Social media spreads facts, rumors and lies at Internet speed. There is a chain email with a fabricated arrest record saying, falsely, that Brown was charged with several felonies. A photo circulates of someone who is not Brown pointing a gun - like the menacing photo of a gangsta rapper that some said was Martin.

"Every time a black person does something, they automatically become a thug worthy of their own death," the actor Jesse Williams says in a TV appearance.

The media reports new versions of the old stories: White flight has created poor black neighborhoods policed by white cops. Black people don't trust the police. Black males are stereotyped as violent.

Then, the funerals.

The main sermon at Brown's service was delivered by Sharpton, who is as much a part of the ritual as police tape. He began by issuing a collective call of responsibility: "All of us are required to respond to this. And all of us must solve this."

Sharpton's solution is twofold: Change the nation's policies on policing, and repair the black community from within.

"We got to clean up our community so we can clean up the United States of America," he said to thunderous applause.

"Nobody is going to help us," Sharpton said, "if we don't help ourselves."

Can it actually happen? In Michael Brown's case, can the ritual be remembered for more than riots?

"Most definitely," said Ferguson resident Jeremy Rone as he completed a protest march on Saturday.

He said Brown's death should increase voter registration, which would "put the right people in the right places" to change the way police deal with the black community. Soon after the unrest started, a voter registration booth went up on the corner of the hardest-hit street.

Phillip Atiba Goff, a UCLA psychology professor and president of the Center for Policing Equity, does believe Ferguson has brought us into a different moment, "but with a small window."

"While I think there will be a push for stronger accountability and data collection that comes from this, I worry that we will repeat the amnesia that followed Los Angeles, Newark, Watts, and so many other urban centers for the past 50-plus years," Goff said in an email.

"Whatever the immediate good that may come in the wake of the events of Ferguson," he said, "we fail to honor the legacy of Mr.
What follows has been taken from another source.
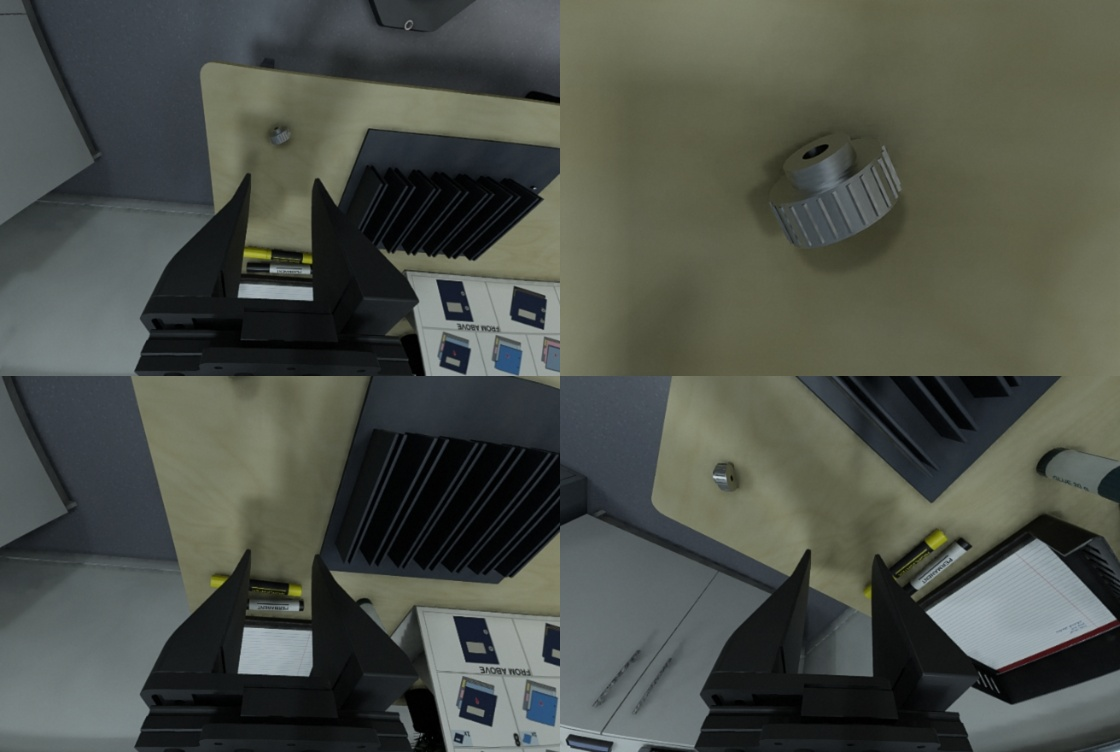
Brown if our collective attention to these issues and collective memory lasts no longer than the month or two after peace returns to the streets of his hometown."

Hazar Khidir, a Harvard medical student who traveled to Ferguson with friends to support local community activists, suggested strict policies to regulate police conduct. The current protests, she said, "represent an opportunity to highlight a problem and bring about institutional change that saves other young black men from dying."

There are a few glimmers of institutional change.

Those concerned that Brown's death might not be fairly investigated took note of the high-profile appearance of Eric Holder, America's first black attorney general, in Ferguson to meet with locals and discuss the federal probe he ordered. At least three police officers in the Ferguson area have been suspended for behavior that came to light due to newly heightened scrutiny of police. The White House is reviewing policies that have supplied police departments with military hardware, an issue that received much scrutiny in Ferguson.

"I trust that what's happening in the street-level conflicts and clashes in Ferguson are the birthing pains of a new American social order," Sam Fulwood III wrote for the Center for American Progress.

"I truly believe," he wrote, "something revolutionary is occurring there that signals a pivot point for American society."

America likes to measure progress, to count it. When it comes to the killing of unarmed black males, progress will be found in the uncounted:

The young man who doesn't run from police.

The officer who doesn't pull the trigger.

The ritual that doesn't get repeated.